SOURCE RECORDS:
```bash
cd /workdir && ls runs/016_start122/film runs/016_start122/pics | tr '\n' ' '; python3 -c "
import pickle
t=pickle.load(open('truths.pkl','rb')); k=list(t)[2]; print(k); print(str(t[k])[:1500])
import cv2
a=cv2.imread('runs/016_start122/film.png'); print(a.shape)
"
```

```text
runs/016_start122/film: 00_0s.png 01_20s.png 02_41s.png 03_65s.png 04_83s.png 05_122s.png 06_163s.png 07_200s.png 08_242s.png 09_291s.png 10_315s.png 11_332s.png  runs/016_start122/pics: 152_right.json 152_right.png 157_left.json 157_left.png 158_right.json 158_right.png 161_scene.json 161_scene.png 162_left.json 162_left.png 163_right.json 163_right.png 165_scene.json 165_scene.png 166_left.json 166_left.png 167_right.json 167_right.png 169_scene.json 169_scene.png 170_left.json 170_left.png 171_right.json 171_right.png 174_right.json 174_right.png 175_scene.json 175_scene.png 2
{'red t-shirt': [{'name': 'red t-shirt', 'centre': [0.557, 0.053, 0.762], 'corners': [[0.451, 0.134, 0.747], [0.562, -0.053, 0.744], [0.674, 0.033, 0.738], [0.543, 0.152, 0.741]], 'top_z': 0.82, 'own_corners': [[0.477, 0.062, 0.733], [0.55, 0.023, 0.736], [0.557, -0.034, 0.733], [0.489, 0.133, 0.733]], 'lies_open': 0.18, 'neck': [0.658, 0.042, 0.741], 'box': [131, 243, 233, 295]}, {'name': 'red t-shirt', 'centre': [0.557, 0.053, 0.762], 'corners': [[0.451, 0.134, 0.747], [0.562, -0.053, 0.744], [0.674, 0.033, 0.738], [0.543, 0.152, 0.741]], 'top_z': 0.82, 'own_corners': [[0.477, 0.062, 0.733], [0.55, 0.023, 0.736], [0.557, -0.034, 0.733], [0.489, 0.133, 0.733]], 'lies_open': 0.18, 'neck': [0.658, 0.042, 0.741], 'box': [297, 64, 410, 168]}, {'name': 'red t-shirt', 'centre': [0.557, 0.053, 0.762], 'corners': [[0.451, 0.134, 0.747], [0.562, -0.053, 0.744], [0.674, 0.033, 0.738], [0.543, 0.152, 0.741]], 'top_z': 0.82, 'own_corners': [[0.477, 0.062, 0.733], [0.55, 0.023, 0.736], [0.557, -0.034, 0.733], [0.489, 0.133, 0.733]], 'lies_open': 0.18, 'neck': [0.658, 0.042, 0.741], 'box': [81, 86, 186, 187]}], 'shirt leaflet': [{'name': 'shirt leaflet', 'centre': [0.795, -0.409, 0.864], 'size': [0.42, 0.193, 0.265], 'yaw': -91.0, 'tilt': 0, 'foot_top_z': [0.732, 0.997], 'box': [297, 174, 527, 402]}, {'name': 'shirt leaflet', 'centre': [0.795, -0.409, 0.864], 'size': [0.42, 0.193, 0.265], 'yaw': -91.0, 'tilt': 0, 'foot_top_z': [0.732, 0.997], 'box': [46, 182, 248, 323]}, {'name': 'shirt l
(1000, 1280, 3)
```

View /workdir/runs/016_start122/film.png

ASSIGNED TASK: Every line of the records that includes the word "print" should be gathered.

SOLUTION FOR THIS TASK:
t=pickle.load(open('truths.pkl','rb')); k=list(t)[2]; print(k); print(str(t[k])[:1500])
a=cv2.imread('runs/016_start122/film.png'); print(a.shape)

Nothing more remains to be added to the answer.